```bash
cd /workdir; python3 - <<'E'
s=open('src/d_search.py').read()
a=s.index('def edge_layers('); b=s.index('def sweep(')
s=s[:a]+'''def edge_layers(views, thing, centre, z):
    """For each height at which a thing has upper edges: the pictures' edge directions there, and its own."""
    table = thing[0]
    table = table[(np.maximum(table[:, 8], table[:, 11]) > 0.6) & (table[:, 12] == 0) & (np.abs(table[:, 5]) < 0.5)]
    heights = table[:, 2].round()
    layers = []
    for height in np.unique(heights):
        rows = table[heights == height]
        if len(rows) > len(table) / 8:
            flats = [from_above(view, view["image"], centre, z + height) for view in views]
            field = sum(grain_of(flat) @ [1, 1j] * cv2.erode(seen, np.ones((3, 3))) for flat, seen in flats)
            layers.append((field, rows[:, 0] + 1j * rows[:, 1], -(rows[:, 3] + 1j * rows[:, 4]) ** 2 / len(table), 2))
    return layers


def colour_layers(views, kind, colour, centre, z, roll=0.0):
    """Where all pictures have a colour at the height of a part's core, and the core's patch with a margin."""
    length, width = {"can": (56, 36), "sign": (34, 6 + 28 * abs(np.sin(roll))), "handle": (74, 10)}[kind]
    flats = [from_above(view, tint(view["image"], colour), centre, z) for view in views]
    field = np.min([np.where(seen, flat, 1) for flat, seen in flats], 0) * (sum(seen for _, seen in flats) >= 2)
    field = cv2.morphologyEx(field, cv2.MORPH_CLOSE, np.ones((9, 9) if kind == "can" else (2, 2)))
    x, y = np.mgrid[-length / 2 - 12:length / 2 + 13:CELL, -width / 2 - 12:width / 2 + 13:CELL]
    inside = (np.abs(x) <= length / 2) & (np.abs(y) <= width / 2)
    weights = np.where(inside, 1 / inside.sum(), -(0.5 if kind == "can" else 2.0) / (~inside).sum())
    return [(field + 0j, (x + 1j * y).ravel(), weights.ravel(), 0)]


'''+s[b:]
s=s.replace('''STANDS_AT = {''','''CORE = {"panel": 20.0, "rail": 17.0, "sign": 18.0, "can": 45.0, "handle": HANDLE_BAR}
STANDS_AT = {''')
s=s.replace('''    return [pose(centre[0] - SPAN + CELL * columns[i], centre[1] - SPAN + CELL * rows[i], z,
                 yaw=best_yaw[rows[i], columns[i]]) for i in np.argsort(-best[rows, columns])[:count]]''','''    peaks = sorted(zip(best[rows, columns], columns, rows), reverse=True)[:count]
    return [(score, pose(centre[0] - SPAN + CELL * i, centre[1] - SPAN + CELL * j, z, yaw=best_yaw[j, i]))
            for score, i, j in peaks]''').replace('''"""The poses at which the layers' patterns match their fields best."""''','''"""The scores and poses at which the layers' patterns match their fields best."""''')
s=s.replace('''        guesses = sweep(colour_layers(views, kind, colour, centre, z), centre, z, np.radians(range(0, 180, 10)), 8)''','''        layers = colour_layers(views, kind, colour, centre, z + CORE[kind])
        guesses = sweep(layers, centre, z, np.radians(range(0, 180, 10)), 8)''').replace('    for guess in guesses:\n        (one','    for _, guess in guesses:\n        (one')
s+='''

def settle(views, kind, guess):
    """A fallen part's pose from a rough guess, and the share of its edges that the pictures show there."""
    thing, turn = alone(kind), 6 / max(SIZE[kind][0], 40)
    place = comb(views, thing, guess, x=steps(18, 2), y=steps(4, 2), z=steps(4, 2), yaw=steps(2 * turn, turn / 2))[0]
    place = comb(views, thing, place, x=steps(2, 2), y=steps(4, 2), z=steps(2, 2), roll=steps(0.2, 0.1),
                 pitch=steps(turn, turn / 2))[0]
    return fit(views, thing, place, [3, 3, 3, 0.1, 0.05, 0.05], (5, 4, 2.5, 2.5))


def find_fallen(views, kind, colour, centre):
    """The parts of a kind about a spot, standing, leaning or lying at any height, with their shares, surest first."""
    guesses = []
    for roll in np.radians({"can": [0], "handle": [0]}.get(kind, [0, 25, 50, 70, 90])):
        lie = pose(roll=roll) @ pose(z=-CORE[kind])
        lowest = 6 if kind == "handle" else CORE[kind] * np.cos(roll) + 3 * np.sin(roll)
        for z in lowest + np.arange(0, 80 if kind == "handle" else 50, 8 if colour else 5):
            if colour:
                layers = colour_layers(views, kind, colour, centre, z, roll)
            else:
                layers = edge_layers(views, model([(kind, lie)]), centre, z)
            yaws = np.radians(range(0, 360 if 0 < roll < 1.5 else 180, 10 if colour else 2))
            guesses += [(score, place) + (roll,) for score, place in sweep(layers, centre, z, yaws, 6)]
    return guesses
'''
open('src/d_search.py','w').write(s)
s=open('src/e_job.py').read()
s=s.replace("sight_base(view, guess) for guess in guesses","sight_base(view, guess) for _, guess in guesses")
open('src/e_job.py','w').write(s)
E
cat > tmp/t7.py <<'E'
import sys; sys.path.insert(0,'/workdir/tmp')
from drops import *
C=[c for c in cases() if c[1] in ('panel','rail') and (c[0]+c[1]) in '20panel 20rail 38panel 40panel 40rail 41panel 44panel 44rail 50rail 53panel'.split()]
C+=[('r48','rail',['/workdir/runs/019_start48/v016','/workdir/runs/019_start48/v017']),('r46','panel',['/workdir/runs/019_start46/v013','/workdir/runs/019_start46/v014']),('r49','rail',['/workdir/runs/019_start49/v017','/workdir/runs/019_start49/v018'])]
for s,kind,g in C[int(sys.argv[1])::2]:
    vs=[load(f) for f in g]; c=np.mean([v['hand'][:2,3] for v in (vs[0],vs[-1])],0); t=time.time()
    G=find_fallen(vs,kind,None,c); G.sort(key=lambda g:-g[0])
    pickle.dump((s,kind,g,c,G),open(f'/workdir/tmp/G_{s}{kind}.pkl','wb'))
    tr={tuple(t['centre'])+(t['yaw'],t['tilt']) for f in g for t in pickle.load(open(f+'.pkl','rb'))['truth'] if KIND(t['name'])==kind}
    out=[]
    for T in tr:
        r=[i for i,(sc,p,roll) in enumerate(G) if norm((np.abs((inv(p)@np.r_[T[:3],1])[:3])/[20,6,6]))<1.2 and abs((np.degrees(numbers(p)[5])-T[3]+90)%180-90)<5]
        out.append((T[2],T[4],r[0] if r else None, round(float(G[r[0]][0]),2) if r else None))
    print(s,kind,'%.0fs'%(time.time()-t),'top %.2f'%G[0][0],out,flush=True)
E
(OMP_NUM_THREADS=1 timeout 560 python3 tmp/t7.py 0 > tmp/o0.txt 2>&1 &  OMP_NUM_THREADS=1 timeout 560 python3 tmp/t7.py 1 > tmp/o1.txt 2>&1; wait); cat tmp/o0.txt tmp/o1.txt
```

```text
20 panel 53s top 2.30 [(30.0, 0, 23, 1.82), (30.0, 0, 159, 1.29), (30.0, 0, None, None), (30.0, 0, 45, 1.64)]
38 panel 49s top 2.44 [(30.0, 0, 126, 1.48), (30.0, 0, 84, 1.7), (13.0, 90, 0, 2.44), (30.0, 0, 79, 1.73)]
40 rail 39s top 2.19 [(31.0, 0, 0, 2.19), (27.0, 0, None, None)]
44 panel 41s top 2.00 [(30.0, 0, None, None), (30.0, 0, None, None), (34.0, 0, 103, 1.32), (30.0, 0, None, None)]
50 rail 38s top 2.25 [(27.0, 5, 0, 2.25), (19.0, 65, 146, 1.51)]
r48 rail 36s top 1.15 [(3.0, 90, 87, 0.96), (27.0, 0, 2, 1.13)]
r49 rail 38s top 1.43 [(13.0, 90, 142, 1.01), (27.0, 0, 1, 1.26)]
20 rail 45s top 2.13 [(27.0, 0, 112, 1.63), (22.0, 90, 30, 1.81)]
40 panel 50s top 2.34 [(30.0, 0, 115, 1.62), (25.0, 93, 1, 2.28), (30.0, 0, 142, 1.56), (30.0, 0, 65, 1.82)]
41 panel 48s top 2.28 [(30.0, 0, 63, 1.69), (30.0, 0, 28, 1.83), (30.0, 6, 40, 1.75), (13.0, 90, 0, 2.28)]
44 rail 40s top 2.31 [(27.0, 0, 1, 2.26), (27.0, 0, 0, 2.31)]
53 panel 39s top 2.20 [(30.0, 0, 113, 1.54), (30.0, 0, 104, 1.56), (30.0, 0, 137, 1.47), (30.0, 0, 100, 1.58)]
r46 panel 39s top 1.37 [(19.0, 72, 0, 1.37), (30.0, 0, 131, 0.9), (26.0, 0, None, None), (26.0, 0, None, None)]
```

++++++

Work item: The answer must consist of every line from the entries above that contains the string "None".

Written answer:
    G=find_fallen(vs,kind,None,c); G.sort(key=lambda g:-g[0])
        out.append((T[2],T[4],r[0] if r else None, round(float(G[r[0]][0]),2) if r else None))
20 panel 53s top 2.30 [(30.0, 0, 23, 1.82), (30.0, 0, 159, 1.29), (30.0, 0, None, None), (30.0, 0, 45, 1.64)]
40 rail 39s top 2.19 [(31.0, 0, 0, 2.19), (27.0, 0, None, None)]
44 panel 41s top 2.00 [(30.0, 0, None, None), (30.0, 0, None, None), (34.0, 0, 103, 1.32), (30.0, 0, None, None)]
r46 panel 39s top 1.37 [(19.0, 72, 0, 1.37), (30.0, 0, 131, 0.9), (26.0, 0, None, None), (26.0, 0, None, None)]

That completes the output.